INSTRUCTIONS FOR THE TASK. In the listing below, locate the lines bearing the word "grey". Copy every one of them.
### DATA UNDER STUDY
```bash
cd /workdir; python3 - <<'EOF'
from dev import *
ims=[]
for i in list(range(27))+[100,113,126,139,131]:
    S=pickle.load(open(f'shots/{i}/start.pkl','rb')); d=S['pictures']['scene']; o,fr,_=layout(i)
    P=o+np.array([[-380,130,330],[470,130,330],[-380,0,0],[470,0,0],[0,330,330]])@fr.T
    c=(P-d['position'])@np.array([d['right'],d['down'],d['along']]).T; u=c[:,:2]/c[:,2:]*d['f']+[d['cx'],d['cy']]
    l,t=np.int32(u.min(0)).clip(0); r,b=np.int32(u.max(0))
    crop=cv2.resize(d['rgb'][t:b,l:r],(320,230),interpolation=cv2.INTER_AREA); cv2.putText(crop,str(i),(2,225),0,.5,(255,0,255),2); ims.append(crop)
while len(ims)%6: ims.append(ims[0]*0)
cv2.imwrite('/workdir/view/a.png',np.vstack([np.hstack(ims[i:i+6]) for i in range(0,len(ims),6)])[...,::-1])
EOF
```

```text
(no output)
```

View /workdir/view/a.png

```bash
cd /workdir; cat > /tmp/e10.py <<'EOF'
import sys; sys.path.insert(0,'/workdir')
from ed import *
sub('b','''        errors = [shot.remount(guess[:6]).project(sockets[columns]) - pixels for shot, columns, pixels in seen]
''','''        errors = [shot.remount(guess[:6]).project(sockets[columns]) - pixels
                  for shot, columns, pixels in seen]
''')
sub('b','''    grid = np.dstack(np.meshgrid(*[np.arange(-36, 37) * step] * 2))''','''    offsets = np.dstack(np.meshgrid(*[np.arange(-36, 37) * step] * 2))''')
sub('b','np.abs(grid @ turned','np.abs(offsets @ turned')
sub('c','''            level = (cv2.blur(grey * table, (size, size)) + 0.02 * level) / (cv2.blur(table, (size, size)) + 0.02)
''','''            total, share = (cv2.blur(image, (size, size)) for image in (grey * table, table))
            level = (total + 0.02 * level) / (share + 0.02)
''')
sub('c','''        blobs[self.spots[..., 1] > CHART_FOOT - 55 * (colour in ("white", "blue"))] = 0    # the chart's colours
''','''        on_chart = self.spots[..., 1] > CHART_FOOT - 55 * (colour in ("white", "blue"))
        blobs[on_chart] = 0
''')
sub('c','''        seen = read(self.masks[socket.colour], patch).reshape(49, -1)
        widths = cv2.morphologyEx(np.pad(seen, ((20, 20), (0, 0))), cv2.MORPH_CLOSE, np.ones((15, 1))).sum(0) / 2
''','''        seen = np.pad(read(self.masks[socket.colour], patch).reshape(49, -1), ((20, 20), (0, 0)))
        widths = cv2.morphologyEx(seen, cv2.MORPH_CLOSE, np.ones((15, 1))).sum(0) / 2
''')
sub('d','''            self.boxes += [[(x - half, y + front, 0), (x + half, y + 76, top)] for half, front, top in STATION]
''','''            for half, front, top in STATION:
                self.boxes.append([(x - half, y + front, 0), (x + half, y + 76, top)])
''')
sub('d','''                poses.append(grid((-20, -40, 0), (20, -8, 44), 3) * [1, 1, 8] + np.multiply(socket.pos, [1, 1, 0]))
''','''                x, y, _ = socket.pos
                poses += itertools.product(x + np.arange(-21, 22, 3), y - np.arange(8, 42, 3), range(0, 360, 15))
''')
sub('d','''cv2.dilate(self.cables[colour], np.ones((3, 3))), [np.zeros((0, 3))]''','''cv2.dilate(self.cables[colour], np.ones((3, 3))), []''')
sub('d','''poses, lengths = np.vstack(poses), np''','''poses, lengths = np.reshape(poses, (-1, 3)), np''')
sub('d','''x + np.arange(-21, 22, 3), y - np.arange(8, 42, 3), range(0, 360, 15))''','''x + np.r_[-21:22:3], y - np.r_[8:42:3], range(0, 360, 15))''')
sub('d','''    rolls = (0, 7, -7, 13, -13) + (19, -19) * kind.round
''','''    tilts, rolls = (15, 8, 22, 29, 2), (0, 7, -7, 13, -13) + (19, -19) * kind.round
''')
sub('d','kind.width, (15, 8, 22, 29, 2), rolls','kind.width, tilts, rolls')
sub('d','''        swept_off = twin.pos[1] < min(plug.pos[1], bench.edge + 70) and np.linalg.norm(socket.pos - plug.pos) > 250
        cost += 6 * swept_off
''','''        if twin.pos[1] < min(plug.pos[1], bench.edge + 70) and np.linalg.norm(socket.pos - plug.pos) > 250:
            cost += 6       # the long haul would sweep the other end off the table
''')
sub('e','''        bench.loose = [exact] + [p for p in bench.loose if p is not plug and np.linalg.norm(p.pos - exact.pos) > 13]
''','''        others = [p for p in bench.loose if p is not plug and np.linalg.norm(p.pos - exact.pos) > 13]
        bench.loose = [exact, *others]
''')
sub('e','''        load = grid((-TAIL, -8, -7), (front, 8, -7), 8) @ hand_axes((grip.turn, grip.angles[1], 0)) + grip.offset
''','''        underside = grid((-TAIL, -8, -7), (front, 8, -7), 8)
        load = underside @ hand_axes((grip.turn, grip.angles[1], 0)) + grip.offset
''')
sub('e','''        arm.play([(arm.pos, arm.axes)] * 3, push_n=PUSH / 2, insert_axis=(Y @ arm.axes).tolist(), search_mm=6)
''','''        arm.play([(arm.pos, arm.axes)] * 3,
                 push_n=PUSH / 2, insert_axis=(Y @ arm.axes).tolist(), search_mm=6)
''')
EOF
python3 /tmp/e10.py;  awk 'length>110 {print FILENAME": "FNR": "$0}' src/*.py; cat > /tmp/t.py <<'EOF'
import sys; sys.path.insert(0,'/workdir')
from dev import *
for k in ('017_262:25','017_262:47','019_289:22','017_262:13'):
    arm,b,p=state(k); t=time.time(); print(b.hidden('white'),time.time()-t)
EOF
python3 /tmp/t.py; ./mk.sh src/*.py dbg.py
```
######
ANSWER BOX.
sub('c','''            level = (cv2.blur(grey * table, (size, size)) + 0.02 * level) / (cv2.blur(table, (size, size)) + 0.02)
''','''            total, share = (cv2.blur(image, (size, size)) for image in (grey * table, table))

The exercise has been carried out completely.